L’affaire Geniève Jeanson a tellement secoué le cyclisme québécois que l’on ne croyait plus avoir à revivre un tel épisode. Pourtant, deux autres coureurs ont échoué à leurs tests antidopage l’automne dernier. Des cas isolés ou la pointe de l’iceberg? Analyse d'un constat qui dérange.

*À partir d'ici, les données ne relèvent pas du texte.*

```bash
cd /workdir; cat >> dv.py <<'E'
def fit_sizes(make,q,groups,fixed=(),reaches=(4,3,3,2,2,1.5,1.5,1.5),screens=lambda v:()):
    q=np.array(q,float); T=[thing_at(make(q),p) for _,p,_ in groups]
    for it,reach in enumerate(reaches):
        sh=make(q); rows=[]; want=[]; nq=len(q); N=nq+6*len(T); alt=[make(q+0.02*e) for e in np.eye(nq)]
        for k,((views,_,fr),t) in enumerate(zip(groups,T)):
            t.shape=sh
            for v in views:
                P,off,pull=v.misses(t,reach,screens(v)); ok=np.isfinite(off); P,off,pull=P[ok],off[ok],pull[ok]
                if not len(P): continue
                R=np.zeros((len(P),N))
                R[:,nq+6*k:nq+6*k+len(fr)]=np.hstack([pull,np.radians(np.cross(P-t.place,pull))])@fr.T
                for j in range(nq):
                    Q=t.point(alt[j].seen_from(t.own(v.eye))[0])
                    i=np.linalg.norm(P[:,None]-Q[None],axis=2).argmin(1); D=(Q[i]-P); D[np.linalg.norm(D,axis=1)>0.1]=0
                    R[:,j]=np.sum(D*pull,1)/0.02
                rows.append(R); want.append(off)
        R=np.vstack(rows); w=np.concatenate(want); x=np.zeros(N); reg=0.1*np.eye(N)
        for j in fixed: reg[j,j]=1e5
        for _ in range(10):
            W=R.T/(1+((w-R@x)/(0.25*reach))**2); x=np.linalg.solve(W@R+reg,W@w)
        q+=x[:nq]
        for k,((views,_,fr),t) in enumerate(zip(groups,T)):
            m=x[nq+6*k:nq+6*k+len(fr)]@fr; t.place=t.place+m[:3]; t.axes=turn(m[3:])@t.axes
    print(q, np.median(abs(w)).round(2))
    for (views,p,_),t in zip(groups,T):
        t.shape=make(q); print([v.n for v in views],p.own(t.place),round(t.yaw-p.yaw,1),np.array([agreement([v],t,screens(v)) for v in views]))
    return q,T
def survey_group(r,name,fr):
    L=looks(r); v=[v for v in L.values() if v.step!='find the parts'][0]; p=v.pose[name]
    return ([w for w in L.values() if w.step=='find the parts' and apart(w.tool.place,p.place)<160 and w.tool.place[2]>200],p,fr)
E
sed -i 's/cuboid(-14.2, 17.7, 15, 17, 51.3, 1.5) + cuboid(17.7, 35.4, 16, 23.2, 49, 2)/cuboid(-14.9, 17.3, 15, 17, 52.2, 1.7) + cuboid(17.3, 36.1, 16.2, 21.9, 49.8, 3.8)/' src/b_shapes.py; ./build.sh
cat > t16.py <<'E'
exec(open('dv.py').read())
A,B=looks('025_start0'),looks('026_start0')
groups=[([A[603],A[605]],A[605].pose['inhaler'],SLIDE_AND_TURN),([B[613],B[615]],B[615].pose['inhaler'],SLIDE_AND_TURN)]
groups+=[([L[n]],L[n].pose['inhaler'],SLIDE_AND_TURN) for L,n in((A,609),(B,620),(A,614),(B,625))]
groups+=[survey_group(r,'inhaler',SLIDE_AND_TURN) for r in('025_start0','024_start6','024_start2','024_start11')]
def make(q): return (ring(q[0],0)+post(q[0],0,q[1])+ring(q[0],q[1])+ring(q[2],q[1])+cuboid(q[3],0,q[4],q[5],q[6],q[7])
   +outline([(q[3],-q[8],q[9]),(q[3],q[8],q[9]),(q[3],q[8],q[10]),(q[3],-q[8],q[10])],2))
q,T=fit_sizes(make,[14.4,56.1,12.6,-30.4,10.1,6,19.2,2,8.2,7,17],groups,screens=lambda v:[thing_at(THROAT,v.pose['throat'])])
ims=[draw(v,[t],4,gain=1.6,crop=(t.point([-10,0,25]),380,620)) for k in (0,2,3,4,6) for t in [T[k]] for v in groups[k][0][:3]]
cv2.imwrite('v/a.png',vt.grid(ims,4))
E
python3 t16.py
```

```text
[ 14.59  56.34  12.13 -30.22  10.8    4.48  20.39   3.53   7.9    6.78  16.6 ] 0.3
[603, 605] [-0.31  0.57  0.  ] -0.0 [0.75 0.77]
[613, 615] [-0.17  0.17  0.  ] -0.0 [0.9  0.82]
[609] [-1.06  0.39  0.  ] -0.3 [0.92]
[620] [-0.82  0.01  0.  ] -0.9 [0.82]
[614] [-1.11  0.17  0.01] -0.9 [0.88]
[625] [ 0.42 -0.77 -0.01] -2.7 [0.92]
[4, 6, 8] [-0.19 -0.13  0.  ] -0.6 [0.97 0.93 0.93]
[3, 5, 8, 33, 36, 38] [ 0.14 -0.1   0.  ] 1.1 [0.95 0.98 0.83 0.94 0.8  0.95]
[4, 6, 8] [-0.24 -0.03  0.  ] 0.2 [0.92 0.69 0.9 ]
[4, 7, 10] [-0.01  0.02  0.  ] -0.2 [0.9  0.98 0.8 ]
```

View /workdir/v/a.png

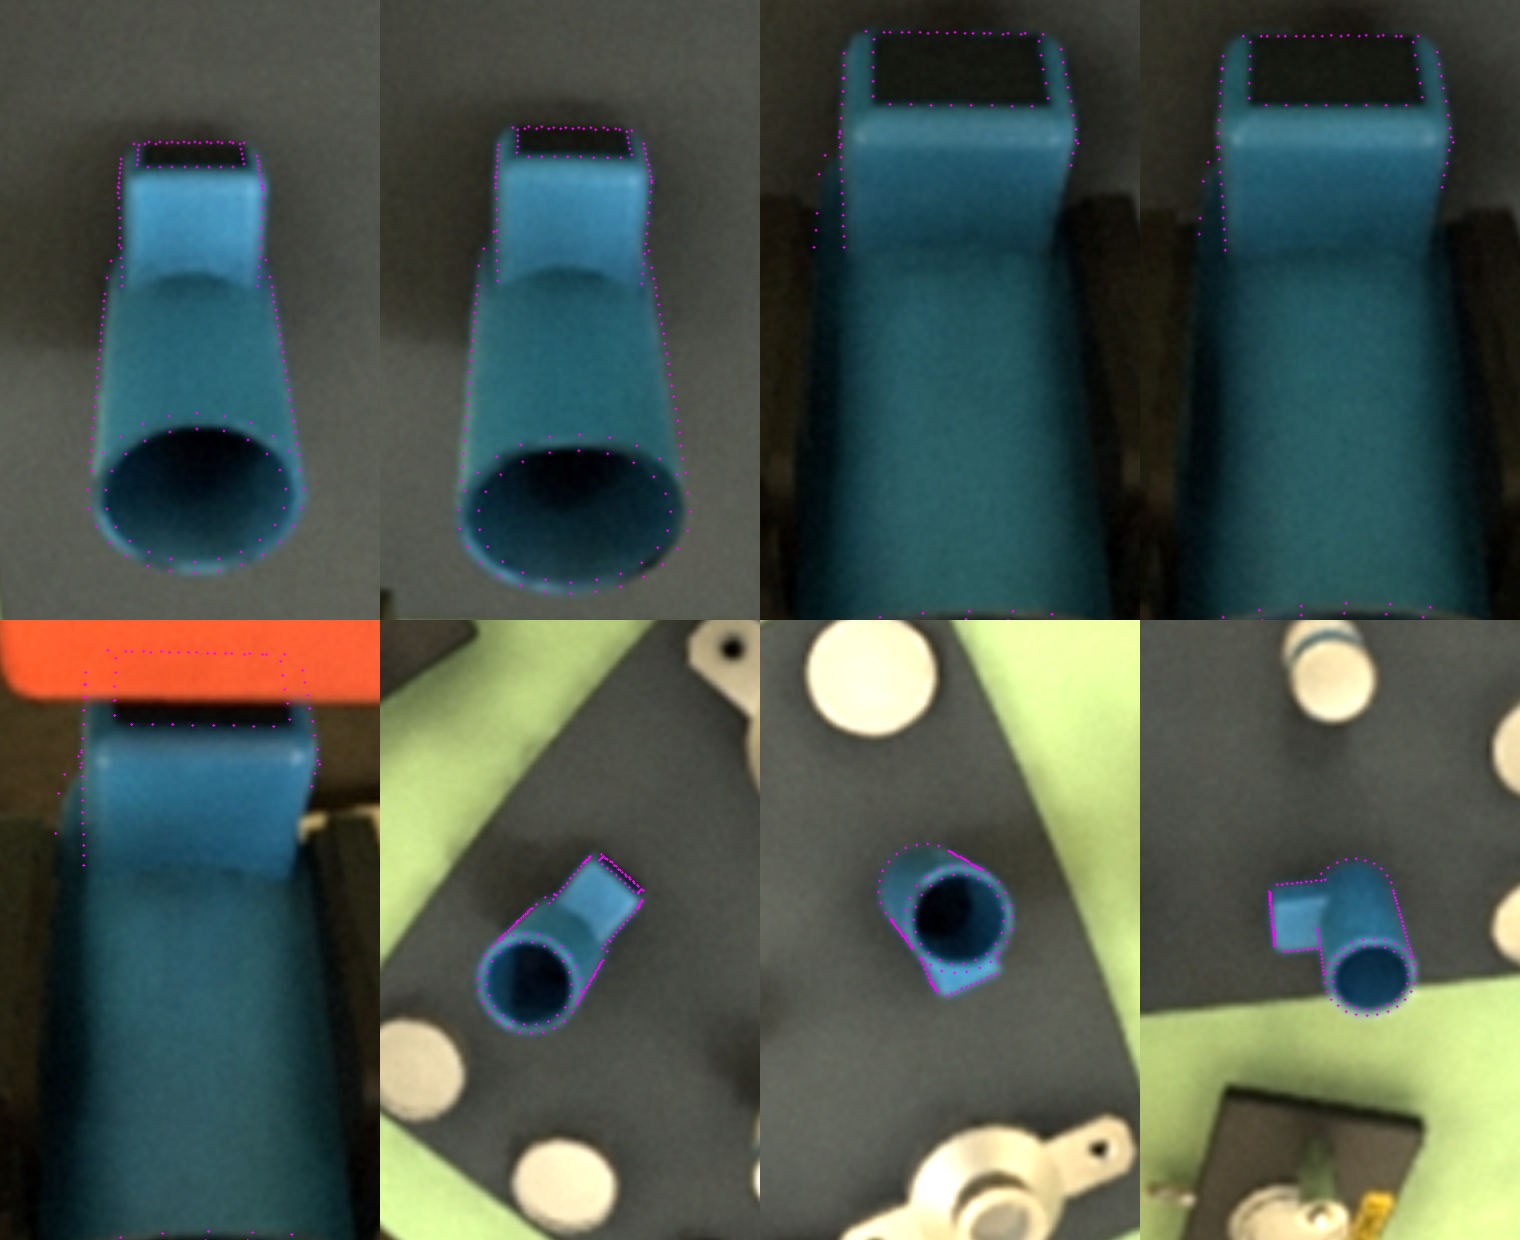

Le ton est dur, accusateur. « Encore un autre article qui fera penser au public qu’il n’y a que dans le cyclisme que l’on trouve du dopage! Mais vérifiez les statistiques et vous verrez que des tricheurs, il y en a dans toutes les disciplines! » Pour l’une des rares fois dans ma carrière journalistique, on me fait porter les couleurs de l’ennemi. Mon interlocuteur préfère rester anonyme, mais c’est déjà mieux que plusieurs autres qui refusent carrément de commenter l’affaire. Affirmer que l’on touche une corde sensible en abordant l’usage de substances dopantes dans le cyclisme au Québec relève de l’euphémisme.

 

D'abord, que disent ces chiffres, justement?La directrice des affaires publiques au Centre canadien pour l’éthique dans le sport (CCES), Rosemary Pitfield, me sort les statistiques officielles : « Depuis 1999, 163 athlètes ont été sanctionnés par le CCES, dont 9 cyclistes. » En 2010-2011, sur les 17 cas rapportés, 13 étaient des footballeurs.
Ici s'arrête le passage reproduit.